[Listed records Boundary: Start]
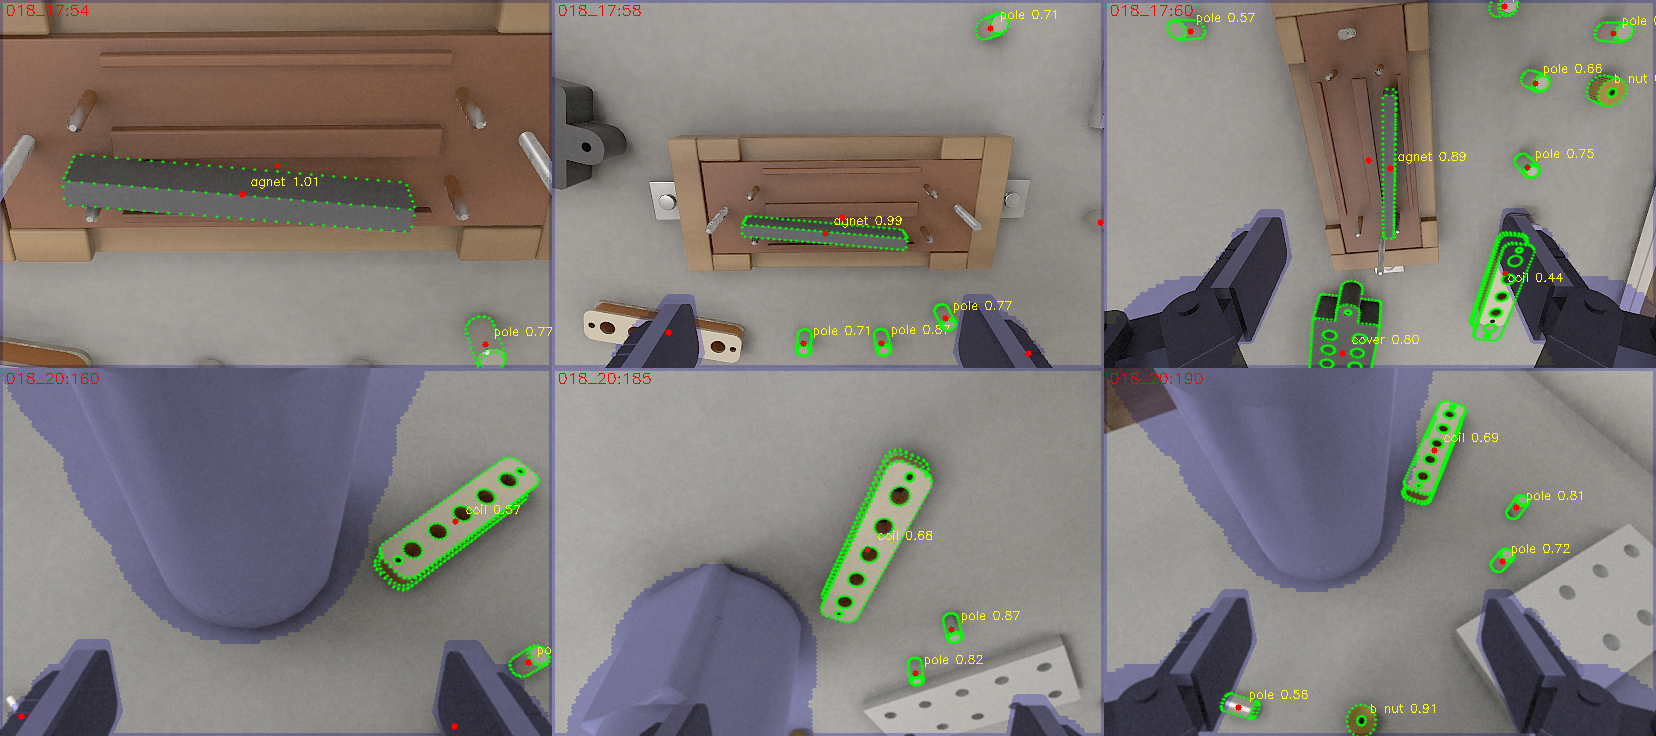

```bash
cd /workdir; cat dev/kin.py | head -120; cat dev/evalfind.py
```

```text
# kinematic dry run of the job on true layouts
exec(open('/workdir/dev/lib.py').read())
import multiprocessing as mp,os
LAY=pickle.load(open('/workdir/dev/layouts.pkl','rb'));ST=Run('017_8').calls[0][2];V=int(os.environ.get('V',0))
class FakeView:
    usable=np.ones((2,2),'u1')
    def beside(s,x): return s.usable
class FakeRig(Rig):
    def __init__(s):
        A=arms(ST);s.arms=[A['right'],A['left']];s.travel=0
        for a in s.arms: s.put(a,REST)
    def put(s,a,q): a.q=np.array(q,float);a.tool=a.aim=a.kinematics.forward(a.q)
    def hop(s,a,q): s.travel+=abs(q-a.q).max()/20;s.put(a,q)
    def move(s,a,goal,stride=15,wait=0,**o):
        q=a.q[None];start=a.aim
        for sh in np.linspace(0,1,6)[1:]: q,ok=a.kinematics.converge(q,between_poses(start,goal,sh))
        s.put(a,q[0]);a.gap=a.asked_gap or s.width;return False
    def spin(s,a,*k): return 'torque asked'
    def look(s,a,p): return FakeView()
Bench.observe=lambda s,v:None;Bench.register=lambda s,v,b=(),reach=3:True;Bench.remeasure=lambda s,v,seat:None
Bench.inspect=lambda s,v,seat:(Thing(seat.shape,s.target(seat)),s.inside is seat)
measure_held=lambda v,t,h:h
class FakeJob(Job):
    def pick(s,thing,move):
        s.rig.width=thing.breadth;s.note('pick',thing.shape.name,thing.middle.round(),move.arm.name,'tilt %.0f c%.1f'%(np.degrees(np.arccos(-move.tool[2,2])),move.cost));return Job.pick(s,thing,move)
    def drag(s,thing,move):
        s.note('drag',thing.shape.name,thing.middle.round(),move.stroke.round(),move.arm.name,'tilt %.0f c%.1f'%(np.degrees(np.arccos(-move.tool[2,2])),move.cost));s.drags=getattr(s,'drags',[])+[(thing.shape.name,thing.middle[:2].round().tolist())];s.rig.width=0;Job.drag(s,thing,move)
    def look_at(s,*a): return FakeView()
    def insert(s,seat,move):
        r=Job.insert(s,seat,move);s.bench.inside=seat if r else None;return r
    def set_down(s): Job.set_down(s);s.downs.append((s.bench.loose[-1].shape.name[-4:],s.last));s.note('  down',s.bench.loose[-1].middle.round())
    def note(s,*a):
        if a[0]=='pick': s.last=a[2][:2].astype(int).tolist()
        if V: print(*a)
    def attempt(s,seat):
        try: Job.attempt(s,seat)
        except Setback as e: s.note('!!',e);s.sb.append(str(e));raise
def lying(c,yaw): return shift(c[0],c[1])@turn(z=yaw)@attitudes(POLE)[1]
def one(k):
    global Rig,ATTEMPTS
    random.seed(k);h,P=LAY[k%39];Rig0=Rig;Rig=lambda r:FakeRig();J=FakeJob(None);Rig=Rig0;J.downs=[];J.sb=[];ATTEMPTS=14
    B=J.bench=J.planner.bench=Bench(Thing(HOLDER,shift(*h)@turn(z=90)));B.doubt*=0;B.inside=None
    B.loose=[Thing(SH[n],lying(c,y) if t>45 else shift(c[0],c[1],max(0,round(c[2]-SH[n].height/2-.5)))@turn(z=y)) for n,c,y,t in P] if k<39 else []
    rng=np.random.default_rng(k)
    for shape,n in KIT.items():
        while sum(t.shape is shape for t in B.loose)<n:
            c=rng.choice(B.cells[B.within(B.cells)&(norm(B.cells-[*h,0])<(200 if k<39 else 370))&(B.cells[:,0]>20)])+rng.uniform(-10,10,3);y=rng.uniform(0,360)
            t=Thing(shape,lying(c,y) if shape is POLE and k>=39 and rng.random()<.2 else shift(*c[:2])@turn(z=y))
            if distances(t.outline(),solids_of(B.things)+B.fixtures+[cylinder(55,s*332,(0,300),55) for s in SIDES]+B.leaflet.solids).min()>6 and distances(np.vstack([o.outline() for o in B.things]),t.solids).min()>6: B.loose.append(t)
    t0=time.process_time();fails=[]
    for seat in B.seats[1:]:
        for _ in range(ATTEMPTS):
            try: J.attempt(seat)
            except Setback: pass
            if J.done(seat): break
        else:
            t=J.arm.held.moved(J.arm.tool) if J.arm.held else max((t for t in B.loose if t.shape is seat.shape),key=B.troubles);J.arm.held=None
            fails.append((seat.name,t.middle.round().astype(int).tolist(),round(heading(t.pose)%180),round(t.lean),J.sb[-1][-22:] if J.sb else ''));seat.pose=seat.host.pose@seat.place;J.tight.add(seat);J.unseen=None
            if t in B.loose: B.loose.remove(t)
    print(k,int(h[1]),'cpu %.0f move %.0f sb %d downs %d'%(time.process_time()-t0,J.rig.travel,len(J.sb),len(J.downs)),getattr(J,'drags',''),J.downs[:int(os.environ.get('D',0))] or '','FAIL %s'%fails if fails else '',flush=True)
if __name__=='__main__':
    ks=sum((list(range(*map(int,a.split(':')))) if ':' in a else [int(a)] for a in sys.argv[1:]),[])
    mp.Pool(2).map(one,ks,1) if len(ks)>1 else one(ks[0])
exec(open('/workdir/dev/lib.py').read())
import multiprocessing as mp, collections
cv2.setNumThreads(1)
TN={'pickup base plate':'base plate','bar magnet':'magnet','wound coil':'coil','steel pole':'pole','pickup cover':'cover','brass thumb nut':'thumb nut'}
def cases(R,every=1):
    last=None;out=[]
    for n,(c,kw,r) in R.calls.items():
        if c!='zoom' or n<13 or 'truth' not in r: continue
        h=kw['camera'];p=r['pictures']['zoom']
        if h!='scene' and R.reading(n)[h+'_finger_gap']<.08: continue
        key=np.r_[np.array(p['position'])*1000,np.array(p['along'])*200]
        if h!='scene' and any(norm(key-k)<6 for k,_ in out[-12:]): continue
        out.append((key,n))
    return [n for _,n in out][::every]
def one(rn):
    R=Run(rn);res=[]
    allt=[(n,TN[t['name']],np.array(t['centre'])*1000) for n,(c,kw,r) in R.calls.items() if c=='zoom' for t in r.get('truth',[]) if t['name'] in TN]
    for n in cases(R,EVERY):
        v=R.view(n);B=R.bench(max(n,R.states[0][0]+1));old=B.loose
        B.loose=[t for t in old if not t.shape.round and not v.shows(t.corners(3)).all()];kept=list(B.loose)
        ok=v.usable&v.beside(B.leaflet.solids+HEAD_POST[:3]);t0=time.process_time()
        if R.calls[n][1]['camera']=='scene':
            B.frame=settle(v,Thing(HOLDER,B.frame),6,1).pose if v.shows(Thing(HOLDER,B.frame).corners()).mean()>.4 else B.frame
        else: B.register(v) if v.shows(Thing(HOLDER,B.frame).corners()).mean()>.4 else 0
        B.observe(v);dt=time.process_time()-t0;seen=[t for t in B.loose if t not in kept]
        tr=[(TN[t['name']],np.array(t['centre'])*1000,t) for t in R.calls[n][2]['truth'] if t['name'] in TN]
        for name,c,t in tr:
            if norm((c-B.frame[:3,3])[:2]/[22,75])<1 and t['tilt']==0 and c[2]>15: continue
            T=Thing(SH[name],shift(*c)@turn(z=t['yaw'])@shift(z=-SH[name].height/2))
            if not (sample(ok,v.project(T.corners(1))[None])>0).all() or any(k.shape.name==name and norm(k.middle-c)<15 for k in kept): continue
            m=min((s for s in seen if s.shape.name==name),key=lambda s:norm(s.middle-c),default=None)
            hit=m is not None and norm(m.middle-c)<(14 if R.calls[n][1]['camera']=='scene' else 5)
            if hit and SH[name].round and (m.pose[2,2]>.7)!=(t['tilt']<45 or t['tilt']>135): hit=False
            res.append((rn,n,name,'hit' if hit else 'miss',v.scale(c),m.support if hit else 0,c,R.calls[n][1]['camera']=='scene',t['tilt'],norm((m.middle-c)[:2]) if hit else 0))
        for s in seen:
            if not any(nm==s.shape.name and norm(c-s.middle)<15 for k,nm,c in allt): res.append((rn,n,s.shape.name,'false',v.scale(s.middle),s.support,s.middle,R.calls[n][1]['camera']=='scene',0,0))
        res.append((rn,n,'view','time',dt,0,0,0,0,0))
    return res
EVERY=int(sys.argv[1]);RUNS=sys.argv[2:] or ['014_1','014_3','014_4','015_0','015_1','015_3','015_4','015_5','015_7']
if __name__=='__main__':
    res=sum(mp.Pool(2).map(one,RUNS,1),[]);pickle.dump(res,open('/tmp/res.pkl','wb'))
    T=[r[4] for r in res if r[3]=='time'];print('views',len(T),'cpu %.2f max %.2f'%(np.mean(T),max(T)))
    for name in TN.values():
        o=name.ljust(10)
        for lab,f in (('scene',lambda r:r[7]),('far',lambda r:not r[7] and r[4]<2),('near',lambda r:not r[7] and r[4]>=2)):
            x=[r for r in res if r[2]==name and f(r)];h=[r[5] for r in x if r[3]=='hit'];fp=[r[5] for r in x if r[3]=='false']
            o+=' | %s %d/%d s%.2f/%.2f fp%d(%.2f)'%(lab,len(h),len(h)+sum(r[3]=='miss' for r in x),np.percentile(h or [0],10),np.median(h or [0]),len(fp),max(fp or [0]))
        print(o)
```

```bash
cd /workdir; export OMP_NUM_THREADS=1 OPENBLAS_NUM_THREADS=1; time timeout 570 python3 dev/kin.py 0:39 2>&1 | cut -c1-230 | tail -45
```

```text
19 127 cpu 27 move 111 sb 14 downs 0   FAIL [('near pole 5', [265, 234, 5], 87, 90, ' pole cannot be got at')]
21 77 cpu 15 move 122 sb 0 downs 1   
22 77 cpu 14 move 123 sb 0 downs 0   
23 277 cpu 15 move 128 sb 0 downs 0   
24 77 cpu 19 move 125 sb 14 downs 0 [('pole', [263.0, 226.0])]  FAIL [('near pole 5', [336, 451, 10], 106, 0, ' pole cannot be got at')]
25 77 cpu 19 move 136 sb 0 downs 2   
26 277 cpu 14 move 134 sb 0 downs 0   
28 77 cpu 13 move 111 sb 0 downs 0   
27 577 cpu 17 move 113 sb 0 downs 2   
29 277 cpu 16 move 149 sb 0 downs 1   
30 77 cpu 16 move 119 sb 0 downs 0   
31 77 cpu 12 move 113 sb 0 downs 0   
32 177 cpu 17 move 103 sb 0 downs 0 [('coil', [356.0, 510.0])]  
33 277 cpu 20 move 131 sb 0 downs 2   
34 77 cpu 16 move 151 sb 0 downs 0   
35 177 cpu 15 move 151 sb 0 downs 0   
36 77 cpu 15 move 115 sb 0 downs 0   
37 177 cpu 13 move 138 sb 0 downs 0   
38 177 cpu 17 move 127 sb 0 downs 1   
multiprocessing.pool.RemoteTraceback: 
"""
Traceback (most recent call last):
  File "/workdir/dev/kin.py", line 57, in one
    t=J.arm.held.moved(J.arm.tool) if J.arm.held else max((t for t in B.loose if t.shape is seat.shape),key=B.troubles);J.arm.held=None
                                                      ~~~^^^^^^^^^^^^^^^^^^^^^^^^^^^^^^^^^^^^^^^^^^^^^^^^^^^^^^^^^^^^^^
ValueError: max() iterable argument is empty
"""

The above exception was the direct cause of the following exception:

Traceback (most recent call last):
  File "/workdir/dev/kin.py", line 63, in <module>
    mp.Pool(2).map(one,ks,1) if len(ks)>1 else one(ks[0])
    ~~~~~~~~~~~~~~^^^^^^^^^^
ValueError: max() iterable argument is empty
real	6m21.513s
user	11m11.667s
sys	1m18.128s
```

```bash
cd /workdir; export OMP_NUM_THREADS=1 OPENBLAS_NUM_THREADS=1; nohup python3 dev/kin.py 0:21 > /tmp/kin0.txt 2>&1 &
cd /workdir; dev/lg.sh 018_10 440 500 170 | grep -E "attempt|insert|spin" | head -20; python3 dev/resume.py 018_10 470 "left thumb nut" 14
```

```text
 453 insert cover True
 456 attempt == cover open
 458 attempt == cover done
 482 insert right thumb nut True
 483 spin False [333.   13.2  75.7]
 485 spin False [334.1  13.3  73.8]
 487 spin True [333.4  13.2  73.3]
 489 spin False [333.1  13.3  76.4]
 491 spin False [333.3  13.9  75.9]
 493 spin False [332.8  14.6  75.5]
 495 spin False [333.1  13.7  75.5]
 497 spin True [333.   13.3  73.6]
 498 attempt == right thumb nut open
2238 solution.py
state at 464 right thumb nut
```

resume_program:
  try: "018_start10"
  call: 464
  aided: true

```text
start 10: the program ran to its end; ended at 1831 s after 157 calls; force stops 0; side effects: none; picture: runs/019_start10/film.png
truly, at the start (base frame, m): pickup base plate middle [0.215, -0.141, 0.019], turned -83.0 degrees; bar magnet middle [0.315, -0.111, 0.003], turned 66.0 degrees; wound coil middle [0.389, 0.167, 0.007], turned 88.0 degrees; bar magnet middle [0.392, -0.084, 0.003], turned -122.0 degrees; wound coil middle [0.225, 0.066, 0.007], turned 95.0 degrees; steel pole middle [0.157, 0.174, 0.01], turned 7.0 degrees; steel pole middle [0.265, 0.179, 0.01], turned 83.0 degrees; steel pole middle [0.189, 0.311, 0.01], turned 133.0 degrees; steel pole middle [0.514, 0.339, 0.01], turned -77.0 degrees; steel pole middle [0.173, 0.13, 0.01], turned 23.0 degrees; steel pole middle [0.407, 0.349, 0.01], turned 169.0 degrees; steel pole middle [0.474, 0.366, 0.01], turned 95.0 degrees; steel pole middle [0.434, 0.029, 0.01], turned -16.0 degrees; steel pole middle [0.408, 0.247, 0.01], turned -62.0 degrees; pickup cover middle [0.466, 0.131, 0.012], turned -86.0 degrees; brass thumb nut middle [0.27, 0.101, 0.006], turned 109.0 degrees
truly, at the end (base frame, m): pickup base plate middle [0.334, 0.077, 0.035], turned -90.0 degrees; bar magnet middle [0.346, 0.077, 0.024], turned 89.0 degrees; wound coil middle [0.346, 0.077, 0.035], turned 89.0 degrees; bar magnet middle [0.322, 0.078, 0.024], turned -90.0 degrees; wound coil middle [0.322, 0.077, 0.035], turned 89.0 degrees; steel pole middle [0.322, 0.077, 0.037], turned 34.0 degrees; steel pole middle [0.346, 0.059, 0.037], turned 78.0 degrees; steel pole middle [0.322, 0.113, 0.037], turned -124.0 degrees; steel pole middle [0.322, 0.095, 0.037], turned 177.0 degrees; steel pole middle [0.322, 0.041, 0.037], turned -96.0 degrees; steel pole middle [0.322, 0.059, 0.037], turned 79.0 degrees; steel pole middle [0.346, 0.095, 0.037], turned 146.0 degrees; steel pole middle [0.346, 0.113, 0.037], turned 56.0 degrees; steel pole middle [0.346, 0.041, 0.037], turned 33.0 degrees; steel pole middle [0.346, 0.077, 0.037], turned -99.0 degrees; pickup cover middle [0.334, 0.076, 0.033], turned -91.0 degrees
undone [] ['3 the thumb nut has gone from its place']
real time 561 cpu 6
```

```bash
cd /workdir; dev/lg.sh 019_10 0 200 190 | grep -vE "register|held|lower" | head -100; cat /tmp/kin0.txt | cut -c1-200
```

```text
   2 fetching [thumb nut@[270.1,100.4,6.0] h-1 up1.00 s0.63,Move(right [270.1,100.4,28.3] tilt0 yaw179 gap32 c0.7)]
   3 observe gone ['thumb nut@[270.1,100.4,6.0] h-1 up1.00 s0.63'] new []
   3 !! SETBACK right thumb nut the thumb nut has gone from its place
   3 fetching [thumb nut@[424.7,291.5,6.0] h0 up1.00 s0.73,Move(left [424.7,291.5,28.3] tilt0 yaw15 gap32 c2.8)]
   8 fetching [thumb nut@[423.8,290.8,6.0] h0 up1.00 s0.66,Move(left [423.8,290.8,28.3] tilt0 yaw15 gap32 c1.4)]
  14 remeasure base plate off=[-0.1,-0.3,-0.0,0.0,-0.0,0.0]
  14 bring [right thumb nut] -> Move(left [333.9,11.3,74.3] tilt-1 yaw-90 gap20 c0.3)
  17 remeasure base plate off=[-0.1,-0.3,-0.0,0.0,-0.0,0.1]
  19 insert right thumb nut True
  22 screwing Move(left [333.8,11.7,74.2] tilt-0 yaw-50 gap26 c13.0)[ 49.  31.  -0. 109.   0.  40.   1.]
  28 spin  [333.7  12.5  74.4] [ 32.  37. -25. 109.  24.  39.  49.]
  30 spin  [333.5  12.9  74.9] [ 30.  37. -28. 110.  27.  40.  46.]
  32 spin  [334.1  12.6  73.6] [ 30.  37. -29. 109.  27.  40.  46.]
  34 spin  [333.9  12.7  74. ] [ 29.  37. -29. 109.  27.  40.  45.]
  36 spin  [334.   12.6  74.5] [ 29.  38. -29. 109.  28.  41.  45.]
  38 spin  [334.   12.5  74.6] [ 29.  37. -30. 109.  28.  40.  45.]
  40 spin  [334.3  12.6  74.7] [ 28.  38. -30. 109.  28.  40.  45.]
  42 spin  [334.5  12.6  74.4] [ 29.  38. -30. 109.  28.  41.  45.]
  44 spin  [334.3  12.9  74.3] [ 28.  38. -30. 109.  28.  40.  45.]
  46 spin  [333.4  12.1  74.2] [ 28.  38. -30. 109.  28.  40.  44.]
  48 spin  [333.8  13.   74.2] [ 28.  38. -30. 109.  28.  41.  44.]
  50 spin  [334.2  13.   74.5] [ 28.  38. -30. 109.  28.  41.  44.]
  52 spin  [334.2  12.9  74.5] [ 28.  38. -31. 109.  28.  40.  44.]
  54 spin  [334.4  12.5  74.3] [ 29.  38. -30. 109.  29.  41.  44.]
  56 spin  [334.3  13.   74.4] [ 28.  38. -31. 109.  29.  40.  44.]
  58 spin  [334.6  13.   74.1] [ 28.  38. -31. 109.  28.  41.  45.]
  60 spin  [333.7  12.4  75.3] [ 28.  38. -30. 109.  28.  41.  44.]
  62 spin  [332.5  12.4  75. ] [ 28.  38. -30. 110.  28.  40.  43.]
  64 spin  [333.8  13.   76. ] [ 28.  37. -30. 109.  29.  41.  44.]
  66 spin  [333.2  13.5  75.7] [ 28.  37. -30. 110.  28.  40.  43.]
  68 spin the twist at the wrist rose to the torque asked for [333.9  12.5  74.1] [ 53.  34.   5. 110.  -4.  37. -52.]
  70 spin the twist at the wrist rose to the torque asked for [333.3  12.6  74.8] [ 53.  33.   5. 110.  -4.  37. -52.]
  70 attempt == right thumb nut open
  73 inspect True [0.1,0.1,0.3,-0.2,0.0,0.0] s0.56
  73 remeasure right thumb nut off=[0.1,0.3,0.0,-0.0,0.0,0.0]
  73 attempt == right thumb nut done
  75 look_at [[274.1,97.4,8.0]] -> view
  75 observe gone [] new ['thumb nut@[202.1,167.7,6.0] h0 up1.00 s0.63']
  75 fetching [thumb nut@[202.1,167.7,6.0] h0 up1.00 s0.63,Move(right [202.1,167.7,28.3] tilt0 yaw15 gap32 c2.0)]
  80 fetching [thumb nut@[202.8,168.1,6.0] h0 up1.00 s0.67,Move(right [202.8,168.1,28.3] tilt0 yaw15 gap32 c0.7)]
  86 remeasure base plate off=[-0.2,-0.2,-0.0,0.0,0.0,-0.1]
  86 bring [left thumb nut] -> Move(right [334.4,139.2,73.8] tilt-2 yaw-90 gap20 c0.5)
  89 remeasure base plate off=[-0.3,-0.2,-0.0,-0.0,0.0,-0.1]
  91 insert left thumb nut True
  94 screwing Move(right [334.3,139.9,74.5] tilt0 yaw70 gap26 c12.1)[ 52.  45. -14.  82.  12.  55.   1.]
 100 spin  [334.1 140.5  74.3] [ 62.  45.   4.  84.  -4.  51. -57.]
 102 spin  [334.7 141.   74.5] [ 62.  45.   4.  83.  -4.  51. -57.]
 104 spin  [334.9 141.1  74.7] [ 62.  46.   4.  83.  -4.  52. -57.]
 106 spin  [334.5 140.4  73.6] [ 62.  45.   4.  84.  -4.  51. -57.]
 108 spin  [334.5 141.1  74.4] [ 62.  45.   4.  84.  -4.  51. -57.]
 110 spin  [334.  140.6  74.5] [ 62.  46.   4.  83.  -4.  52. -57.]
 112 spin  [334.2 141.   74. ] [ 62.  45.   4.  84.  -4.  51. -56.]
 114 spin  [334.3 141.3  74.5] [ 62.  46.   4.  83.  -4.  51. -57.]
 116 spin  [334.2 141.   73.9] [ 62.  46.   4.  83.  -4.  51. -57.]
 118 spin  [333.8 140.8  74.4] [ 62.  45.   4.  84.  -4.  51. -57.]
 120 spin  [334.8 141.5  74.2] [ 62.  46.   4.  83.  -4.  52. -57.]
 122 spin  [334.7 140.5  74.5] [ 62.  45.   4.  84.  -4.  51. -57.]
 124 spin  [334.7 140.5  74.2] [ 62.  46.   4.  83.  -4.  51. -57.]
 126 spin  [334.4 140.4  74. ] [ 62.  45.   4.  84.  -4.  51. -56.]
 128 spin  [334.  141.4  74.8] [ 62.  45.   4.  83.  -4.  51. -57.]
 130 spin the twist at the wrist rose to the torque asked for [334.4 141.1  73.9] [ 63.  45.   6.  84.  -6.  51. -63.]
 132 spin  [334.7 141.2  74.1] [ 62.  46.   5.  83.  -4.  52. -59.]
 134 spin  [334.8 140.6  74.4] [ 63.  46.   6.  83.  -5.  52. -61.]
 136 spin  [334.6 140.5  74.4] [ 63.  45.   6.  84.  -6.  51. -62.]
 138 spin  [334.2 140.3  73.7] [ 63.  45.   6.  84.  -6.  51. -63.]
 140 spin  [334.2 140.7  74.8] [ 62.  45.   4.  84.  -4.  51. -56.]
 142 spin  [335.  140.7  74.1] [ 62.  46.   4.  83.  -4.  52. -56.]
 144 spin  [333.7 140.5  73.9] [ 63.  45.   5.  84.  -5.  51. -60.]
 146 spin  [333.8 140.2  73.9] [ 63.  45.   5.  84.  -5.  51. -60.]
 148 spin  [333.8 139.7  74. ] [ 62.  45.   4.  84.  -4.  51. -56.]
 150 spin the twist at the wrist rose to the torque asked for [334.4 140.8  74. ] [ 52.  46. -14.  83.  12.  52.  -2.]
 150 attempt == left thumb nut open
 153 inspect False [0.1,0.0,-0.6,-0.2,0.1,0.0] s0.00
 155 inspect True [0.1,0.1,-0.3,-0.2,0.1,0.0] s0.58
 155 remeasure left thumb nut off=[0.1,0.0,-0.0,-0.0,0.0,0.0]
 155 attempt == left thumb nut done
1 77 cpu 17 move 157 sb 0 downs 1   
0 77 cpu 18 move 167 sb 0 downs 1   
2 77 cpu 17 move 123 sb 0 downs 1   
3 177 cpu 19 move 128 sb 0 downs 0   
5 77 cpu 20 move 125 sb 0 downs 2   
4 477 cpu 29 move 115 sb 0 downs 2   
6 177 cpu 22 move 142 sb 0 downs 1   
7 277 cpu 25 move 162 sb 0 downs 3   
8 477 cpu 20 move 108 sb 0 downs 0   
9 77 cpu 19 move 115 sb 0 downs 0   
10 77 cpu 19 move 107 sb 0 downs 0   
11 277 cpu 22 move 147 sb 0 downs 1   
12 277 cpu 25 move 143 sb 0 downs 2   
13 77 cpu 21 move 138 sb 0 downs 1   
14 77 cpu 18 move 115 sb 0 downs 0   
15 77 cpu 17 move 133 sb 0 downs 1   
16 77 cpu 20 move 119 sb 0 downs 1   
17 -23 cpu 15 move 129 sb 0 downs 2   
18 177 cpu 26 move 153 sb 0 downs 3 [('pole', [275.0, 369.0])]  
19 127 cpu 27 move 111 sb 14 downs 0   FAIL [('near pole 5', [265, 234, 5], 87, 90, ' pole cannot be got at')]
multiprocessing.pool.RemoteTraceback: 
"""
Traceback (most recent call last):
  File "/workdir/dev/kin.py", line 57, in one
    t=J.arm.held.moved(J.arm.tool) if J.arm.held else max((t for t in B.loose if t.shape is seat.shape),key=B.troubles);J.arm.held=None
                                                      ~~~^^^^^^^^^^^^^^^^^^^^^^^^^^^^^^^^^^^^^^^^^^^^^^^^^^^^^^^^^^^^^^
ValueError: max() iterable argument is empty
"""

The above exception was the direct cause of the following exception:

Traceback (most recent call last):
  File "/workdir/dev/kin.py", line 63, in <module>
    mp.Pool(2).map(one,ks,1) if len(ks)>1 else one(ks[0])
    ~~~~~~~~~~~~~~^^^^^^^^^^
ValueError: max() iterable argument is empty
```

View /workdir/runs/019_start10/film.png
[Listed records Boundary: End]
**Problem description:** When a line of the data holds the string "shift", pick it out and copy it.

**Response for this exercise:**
def lying(c,yaw): return shift(c[0],c[1])@turn(z=yaw)@attitudes(POLE)[1]
    B=J.bench=J.planner.bench=Bench(Thing(HOLDER,shift(*h)@turn(z=90)));B.doubt*=0;B.inside=None
    B.loose=[Thing(SH[n],lying(c,y) if t>45 else shift(c[0],c[1],max(0,round(c[2]-SH[n].height/2-.5)))@turn(z=y)) for n,c,y,t in P] if k<39 else []
            t=Thing(shape,lying(c,y) if shape is POLE and k>=39 and rng.random()<.2 else shift(*c[:2])@turn(z=y))
            T=Thing(SH[name],shift(*c)@turn(z=t['yaw'])@shift(z=-SH[name].height/2))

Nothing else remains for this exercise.